2. Substitutionalism: The President as the epitomy of nationhood
Zanuism operates on the basis of substitutionalism, that is, the simplistic premise that the Party is the embodiment of the Nation or rather that the party is superior to government. It makes the people and the party synonymous. The party in turn becomes synonymous with government.
10 This is how Zanuists achieved the conflation of State and party. But the party itself remains a hostage of its Central Committee, which in turn is a servant of the Politburo. The primacy of Patronage within liberation movement politics reduces the politburo into a handmaid of the State President. In post-independence Zimbabwe the term People has,
in real terms, always meant the president and his cronies and what they think and want the people to think. The terms Zimbabwe, Zimbabwean interests, sovereignty, values etc,
describe what the president thinks, feels and believes and not necessarily the popular sentiment of the masses. Free politics and dissent are anathema to the survival of Zanuism.
11
Substitutionalism can only work through an absolute control of information and therefore knowledge, which is power, self-agency and capacity.
12 In its most absurd form, substitutionalism seeks to vest in the president's hirelings a monopoly to tell lies, malign and exercise force. It functions either through crude force or fraud, whereby the State either withholds, withdraws or threatens one's privileges, interests and basis of livelihood. This explains why sections of the intelligentsia become morally mortgaged to the political elite, either through inducement or undue influence. The result is a choir of intellectuals parroting the leaders' infallibility and some constructed patriotism.
Ultimately substitutionalism produces a crisis of both leadership and follower-ship. The crisis of leadership results in the celebration of mediocrity at the expense of ability. This in turn triggers off a crisis of follower-ship as a troop of political clowns fall over each other trying to please the leader for their personal gain. National interests are kept at the periphery of this selfish game of intrigue and deception. The crisis of leadership in Zimbabwe has been and continues to be the most productive industry for bad governance and corruption. Whereas the crisis of follower-ship has been productive of two corresponding vices, namely inaction and impasse of perception. Substitutionalism undermines the moral fabric of society, kills initiative and gives birth to social, economic and political conflict.

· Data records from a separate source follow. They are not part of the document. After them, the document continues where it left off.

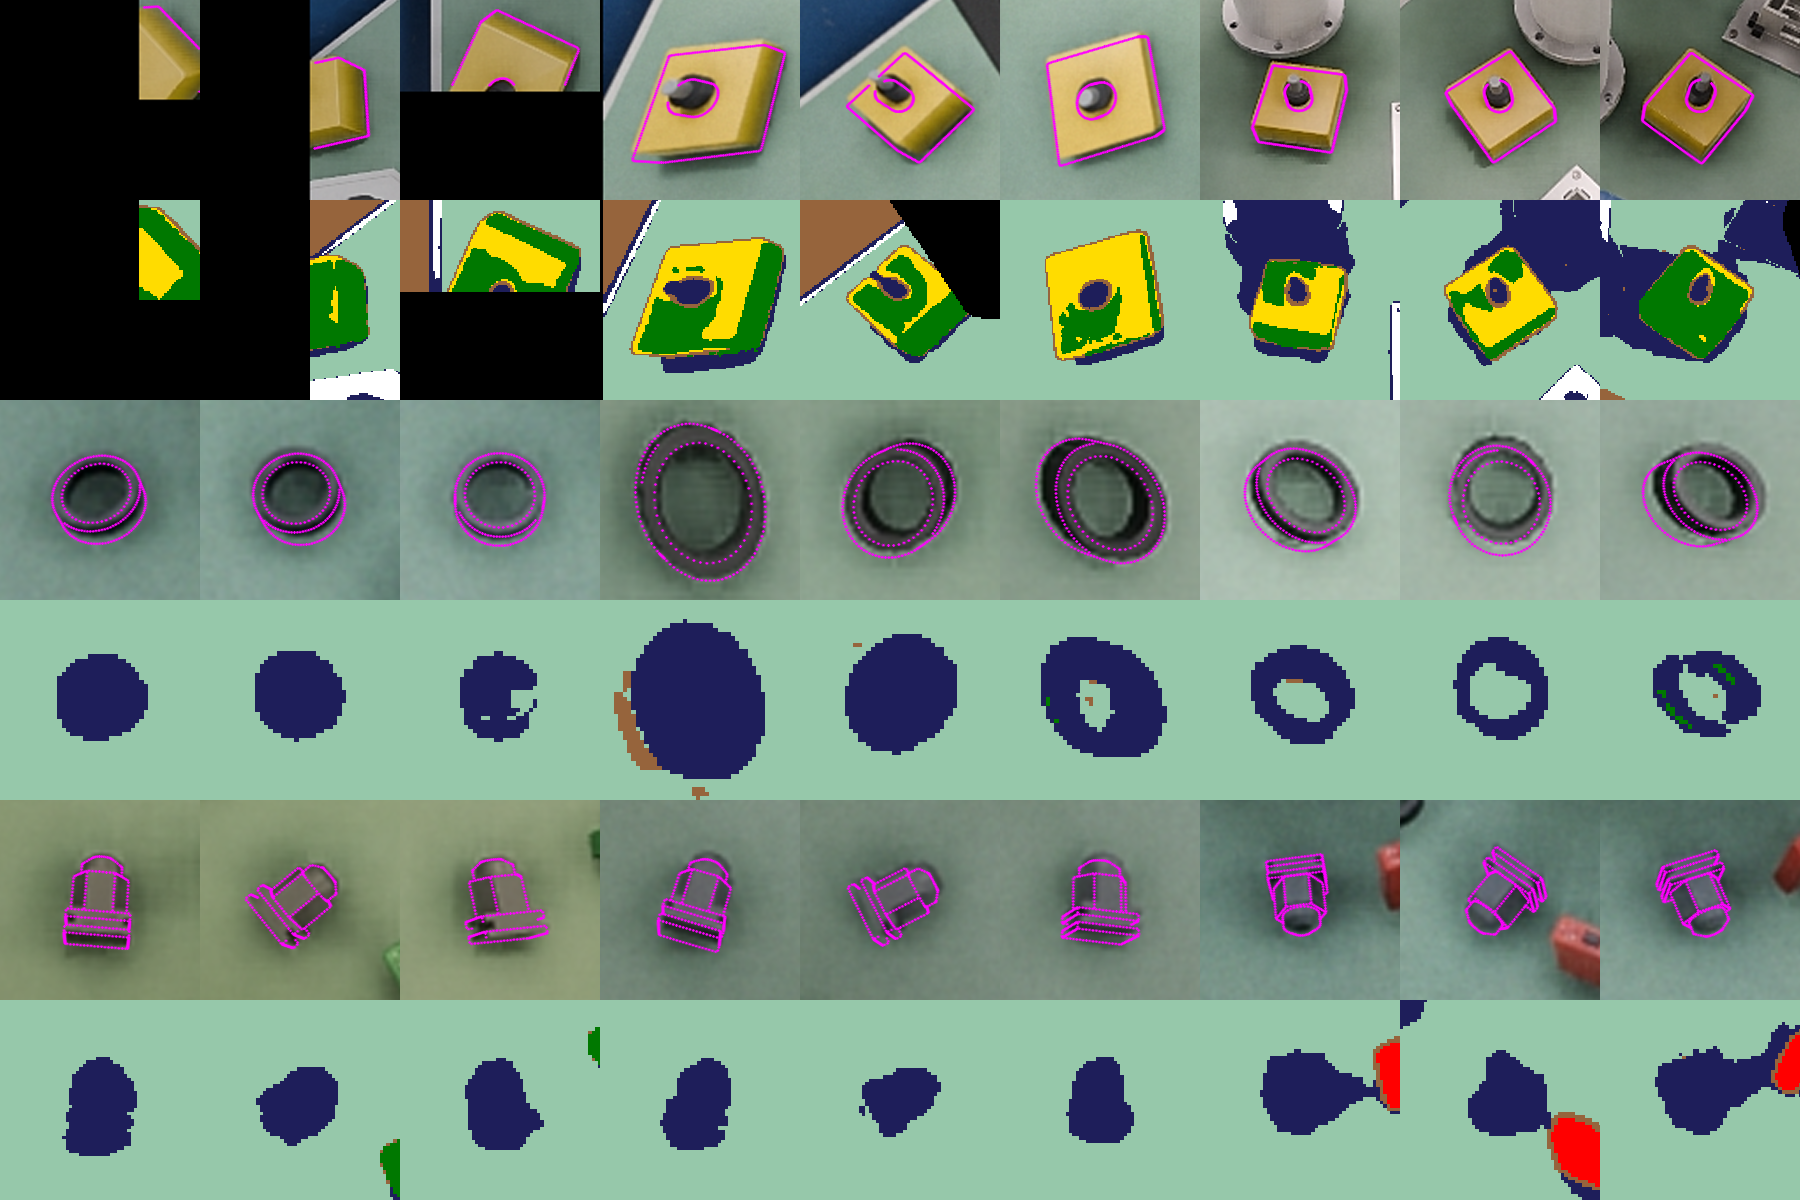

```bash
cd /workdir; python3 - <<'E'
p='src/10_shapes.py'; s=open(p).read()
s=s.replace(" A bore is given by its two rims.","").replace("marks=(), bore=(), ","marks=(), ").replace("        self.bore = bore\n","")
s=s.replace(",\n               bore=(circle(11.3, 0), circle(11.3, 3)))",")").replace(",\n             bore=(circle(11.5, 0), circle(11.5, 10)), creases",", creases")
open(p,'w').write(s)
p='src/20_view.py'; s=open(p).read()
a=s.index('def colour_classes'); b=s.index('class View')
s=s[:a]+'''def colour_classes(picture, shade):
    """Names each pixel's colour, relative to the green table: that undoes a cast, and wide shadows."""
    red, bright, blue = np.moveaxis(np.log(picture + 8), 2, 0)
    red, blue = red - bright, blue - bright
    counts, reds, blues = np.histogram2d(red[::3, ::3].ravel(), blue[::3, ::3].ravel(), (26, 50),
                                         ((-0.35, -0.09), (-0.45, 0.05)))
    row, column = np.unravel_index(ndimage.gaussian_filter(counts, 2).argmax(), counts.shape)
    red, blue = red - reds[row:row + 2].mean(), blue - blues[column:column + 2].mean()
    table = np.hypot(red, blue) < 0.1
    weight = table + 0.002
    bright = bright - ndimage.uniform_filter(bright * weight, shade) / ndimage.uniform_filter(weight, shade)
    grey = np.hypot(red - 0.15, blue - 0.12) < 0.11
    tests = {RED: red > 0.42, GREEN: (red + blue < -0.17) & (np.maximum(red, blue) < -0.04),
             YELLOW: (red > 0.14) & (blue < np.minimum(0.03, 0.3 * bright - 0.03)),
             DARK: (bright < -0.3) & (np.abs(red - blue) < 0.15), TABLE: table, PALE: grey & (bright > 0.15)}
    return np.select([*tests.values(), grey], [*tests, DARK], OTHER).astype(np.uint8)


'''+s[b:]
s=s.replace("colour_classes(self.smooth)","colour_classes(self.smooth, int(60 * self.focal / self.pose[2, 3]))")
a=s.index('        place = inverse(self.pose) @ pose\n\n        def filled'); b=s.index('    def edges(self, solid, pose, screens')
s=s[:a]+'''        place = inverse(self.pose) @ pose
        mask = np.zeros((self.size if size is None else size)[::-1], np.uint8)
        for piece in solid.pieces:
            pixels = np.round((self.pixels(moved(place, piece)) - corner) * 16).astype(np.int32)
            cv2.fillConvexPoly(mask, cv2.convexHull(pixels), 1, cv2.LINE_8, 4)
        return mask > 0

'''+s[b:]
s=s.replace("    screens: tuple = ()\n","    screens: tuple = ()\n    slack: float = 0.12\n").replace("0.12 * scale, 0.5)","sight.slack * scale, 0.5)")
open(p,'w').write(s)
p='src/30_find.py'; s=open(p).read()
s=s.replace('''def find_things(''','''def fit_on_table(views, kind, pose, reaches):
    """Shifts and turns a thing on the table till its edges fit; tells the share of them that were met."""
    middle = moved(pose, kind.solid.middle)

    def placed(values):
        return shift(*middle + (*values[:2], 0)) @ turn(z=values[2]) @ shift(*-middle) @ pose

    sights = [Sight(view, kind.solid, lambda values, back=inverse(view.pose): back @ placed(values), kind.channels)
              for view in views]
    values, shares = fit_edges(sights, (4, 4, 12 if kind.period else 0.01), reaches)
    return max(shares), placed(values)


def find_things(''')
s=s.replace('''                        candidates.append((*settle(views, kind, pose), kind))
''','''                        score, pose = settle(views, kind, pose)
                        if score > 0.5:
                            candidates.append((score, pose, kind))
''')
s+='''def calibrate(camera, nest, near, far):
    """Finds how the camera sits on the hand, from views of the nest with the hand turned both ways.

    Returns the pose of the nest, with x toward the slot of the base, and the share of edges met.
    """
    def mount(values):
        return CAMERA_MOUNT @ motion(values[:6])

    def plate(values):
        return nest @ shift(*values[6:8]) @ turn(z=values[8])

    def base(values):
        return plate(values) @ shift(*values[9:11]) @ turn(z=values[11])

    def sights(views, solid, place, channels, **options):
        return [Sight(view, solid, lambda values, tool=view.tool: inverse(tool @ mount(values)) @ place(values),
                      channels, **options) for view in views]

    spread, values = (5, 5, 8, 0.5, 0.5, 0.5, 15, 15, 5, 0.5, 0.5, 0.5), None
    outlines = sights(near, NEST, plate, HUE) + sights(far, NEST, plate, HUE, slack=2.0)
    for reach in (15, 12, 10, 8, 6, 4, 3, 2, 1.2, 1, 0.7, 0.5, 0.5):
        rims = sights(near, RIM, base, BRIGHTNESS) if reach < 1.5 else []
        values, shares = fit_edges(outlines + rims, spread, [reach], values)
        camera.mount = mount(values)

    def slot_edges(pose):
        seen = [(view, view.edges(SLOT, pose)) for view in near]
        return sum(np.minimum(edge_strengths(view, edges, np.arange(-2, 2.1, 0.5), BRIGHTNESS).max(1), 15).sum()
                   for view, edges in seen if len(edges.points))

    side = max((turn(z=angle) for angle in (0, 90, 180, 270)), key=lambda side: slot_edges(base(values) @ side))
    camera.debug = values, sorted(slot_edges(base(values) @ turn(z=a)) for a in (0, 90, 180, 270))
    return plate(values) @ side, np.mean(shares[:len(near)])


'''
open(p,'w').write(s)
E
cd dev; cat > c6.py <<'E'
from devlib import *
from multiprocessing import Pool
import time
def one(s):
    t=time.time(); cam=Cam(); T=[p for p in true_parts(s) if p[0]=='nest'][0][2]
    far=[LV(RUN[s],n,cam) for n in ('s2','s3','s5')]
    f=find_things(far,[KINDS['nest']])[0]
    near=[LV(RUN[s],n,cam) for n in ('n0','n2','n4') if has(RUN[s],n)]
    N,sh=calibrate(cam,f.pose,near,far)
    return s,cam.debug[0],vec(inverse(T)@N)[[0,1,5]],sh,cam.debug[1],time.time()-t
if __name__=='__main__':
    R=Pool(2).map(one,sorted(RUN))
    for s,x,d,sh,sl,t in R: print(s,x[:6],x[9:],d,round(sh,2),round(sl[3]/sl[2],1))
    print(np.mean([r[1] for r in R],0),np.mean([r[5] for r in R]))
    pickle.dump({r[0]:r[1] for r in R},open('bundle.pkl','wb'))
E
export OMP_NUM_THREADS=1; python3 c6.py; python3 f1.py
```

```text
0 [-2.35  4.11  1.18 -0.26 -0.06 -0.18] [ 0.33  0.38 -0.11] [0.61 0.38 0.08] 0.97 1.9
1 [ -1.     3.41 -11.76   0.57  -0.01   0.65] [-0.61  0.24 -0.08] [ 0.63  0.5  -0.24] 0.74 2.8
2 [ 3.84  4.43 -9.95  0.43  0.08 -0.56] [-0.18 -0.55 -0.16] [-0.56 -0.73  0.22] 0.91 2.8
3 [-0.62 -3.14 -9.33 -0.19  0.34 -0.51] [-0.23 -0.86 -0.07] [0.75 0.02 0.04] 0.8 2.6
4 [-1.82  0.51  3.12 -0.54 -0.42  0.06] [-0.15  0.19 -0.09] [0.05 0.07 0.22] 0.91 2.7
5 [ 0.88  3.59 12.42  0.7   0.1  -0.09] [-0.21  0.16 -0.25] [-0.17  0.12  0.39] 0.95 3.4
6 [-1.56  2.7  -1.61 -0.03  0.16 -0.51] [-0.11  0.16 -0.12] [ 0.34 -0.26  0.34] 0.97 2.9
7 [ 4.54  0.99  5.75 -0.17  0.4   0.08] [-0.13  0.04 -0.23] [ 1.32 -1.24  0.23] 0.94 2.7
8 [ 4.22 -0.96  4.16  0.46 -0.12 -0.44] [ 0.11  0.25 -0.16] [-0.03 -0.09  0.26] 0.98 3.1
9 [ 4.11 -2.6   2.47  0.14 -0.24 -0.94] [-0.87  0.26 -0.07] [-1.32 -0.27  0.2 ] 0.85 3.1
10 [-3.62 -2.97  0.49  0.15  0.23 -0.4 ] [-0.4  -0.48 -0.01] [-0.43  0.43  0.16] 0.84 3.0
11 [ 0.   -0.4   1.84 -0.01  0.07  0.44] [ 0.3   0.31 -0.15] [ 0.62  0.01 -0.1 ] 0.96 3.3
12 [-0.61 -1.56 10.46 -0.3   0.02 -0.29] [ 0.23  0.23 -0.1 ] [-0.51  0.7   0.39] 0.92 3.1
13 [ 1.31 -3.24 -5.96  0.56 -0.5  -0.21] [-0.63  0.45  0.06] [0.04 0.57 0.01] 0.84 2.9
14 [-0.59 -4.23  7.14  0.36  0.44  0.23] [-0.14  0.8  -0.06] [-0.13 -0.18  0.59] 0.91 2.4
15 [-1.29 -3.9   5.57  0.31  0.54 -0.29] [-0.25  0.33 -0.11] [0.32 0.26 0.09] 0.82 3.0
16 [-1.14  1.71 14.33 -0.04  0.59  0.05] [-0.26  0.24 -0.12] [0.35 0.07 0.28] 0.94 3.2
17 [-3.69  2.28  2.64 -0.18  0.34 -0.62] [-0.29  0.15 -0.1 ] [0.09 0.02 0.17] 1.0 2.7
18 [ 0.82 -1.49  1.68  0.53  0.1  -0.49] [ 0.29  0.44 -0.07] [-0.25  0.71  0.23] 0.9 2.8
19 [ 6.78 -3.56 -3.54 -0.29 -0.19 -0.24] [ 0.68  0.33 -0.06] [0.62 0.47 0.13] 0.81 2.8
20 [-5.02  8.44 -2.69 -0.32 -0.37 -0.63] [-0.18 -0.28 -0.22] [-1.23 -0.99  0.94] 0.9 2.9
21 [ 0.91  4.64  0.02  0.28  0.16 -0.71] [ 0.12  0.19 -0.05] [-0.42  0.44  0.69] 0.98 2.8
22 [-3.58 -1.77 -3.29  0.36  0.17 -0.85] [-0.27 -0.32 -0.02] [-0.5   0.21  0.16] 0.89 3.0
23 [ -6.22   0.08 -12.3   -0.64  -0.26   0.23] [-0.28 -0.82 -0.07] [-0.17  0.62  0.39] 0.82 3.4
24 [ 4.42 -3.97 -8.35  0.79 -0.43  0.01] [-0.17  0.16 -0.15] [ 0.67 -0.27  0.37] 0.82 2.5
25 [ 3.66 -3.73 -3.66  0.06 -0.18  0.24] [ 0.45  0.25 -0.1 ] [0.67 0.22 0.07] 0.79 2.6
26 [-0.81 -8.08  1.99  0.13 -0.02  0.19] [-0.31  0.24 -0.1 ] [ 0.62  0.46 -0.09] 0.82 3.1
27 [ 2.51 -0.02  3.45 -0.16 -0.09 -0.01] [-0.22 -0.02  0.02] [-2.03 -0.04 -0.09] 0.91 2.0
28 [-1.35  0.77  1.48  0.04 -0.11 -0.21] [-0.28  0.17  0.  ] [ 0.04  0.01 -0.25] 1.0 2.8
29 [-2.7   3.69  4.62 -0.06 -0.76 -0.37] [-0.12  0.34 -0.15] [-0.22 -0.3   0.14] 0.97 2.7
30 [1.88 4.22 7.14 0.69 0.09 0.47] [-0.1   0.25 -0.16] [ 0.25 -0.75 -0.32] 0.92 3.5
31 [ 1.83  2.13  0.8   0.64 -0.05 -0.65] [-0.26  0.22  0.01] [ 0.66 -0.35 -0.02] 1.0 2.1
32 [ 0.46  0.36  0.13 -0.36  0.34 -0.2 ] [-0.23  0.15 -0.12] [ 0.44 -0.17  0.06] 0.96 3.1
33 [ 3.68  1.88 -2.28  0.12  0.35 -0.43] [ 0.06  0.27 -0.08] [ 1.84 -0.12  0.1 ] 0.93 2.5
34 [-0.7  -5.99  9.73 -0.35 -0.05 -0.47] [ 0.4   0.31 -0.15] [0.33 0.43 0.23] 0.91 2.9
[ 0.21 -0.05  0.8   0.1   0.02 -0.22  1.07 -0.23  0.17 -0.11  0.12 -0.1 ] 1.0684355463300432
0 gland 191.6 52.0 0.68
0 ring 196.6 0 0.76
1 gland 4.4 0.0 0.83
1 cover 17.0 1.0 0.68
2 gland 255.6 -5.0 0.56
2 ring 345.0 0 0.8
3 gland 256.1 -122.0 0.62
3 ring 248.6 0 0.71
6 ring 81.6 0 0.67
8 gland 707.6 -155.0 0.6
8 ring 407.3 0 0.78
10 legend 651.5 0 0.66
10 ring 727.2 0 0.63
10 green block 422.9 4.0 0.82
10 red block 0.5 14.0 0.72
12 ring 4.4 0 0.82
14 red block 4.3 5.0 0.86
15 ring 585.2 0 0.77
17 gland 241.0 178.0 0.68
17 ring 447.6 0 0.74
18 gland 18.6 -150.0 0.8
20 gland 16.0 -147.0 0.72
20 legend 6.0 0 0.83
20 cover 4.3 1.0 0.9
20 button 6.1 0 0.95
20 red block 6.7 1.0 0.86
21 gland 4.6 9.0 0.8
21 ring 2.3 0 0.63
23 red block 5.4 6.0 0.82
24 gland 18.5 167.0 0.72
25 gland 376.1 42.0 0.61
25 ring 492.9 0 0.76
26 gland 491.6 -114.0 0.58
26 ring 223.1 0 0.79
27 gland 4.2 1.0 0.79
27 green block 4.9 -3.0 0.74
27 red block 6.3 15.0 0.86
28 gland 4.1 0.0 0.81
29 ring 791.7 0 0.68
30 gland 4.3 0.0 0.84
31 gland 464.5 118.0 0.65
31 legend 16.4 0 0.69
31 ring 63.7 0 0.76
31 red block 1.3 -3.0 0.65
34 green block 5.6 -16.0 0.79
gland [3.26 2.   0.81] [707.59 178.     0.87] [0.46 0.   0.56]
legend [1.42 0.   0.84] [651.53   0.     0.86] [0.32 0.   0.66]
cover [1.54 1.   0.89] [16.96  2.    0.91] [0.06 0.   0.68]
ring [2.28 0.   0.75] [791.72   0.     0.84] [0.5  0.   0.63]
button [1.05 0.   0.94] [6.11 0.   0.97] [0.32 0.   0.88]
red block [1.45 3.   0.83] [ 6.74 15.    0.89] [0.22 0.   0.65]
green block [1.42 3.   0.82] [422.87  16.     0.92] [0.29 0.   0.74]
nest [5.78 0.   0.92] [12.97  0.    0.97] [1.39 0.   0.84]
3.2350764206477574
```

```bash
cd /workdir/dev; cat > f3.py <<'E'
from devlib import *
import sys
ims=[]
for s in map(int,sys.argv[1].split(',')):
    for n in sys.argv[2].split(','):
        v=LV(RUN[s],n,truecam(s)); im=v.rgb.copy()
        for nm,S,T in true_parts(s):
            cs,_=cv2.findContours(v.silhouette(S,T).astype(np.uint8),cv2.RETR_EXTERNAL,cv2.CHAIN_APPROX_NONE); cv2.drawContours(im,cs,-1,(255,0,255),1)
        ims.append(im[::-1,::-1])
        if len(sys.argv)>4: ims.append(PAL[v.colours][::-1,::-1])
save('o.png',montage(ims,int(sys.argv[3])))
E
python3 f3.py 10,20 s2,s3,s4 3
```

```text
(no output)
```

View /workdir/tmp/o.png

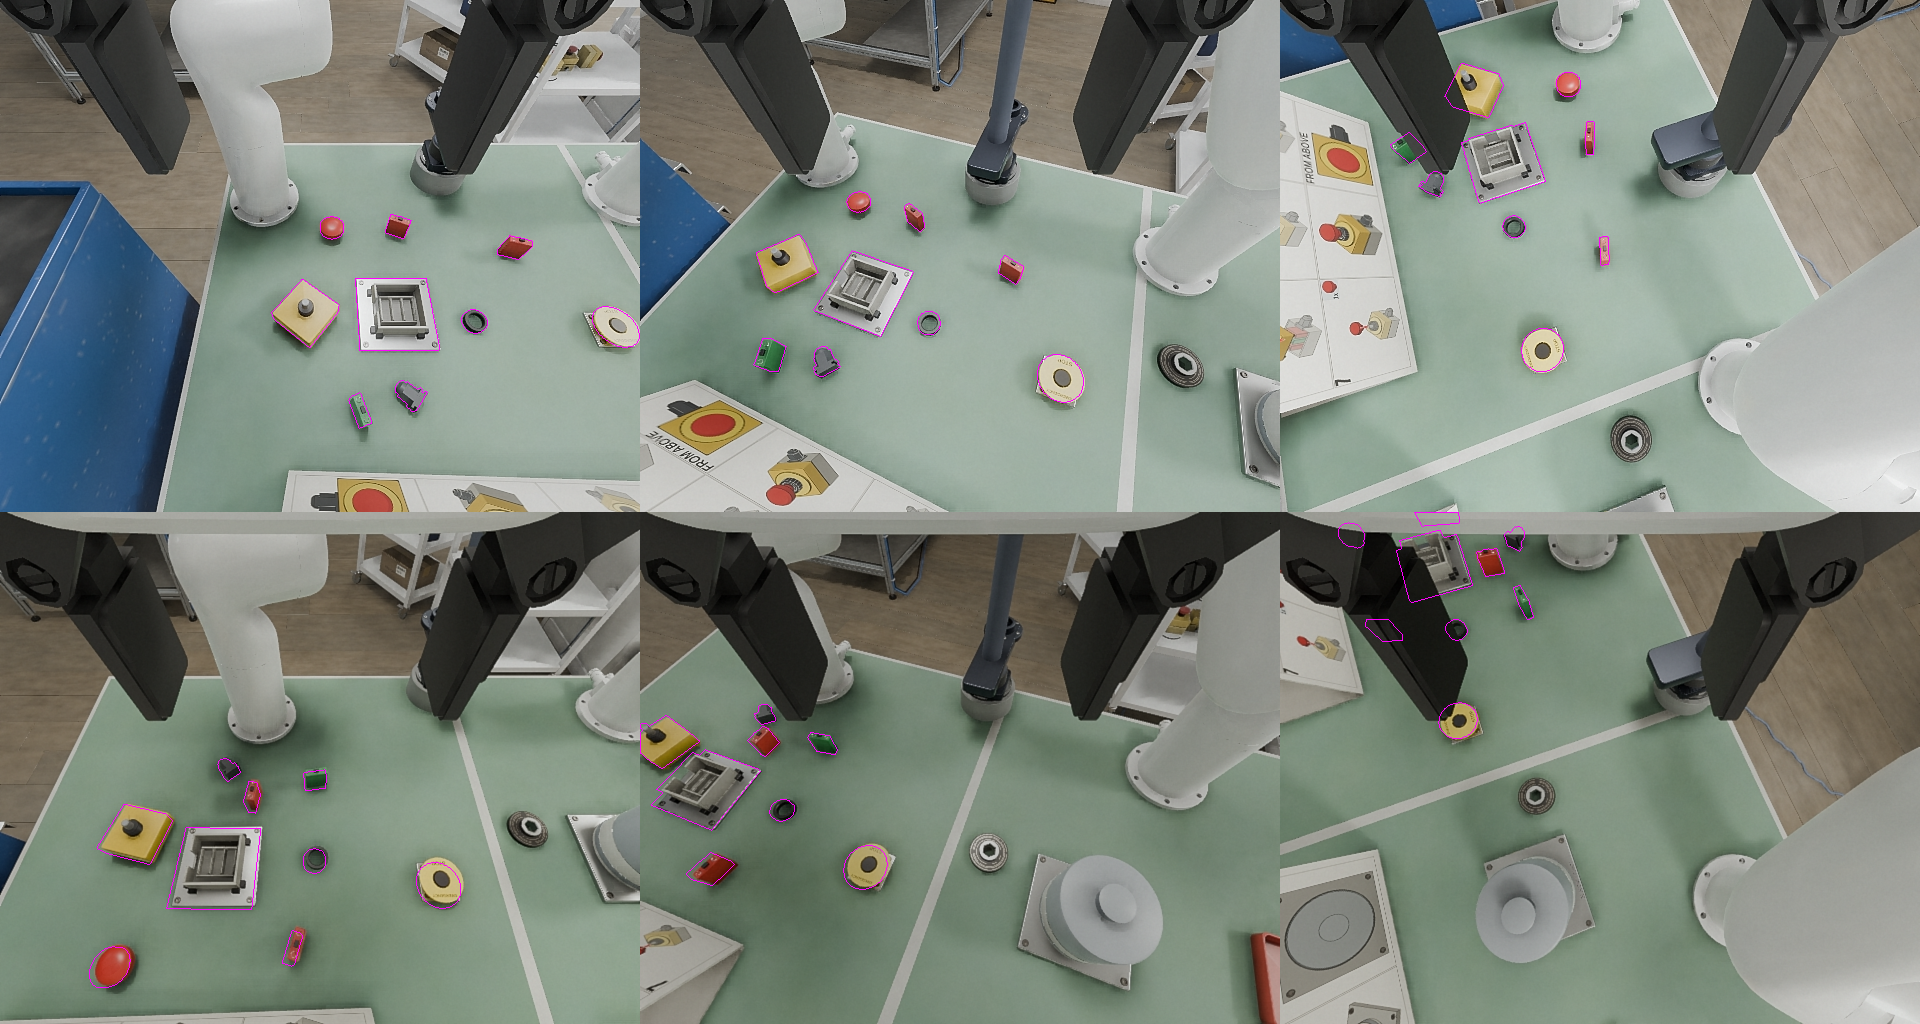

The absolute power of the leader in the substitutionalist system marginalizes the role of institutions and the constitution. Without institutions and regard for the constitution, there can be no transparent, accountable or democratic governance. This is the curse of post-independence Zimbabwe, an era that started off promising heavenly hope but has eventuated in abysmal darkness at midday. What follows is a description of the various events and processes that illustrate the nature of the national crisis.
Footnotes:
- I extracted this analysis from a collection of Robert Gabriel Mugabe's addresses to the Zanu PF central Committee in Mozambique between the years 1977 to 1979 produced by Mambo Press, 1985.
- This is why it is imperative to investigate the critical role played by social movements in averting one-party rule in Zimbabwe both before and after 1990. Such a study might help shed light on why the state has been most brutal in its response to protests by workers, students and civic groups. The activities of these social movements seem to be closely linked to the emergence of stronger opposition political formations in the late 1990s.
- The success of social movements in Zimbabwe has been their ability to create spaces that are "subversive" of substitutionalism. Resultantly, they have been able to produce alternative information and therefore knowledge, power and related capacity to engage in either resistance or self-liberation.